On the pre-processing side, a new feature has been implemented that enables users to create custom case setup panels in CONVERGE Studio. The custom panels display a user-defined subset of case setup inputs and parameters, which greatly simplifies the user interface. With this feature, advanced CFD users can generate custom panels for end users who may not be CFD experts, enabling them to easily set up and run specific types of cases.
An option to quadrangulate the surface of your geometry has also been added in version 4. The quadrangular mesh retains surface features and can be created from an input triangular mesh. This option is beneficial for generating a body-fitted inlaid mesh for certain geometries, enhancing stability, accuracy, and convergence.
General Solver Updates
CONVERGE 4 includes a new sliding mesh feature, which enables you to include a non-axisymmetric feature (e.g., a VOF jet, Lagrangian spray, etc.) in an MRF simulation. When simulating a case with a moving geometry, the sliding mesh approach can significantly reduce the simulation runtime while providing results comparable to those of a conventional transient simulation. This feature is useful for applications such as oil-cooled electric motors.
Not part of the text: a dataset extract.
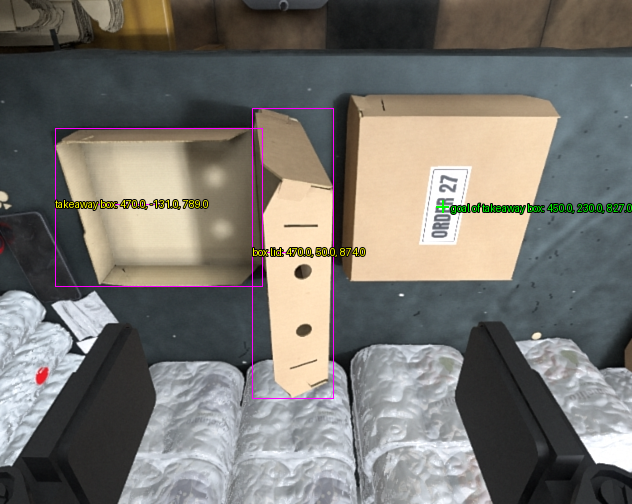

The user-defined function (UDF) framework in CONVERGE 4 has been significantly improved. The new framework simplifies much of the code and provides greater control over when specific functions are executed. In addition, UDFs are easier to maintain in the new framework, which translates to fewer bugs and faster turnaround time for clients on UDF support.
Finally, CONVERGE 4 includes a variety of input and output changes. These include support for post files in the CGNS format, enabling CONVERGE post files to be read by all post-processors that support the CGNS standard; native support for inlaid meshes composed of arbitrary polyhedra in the CGNS format; and significant memory reduction for cases that include an inlaid mesh.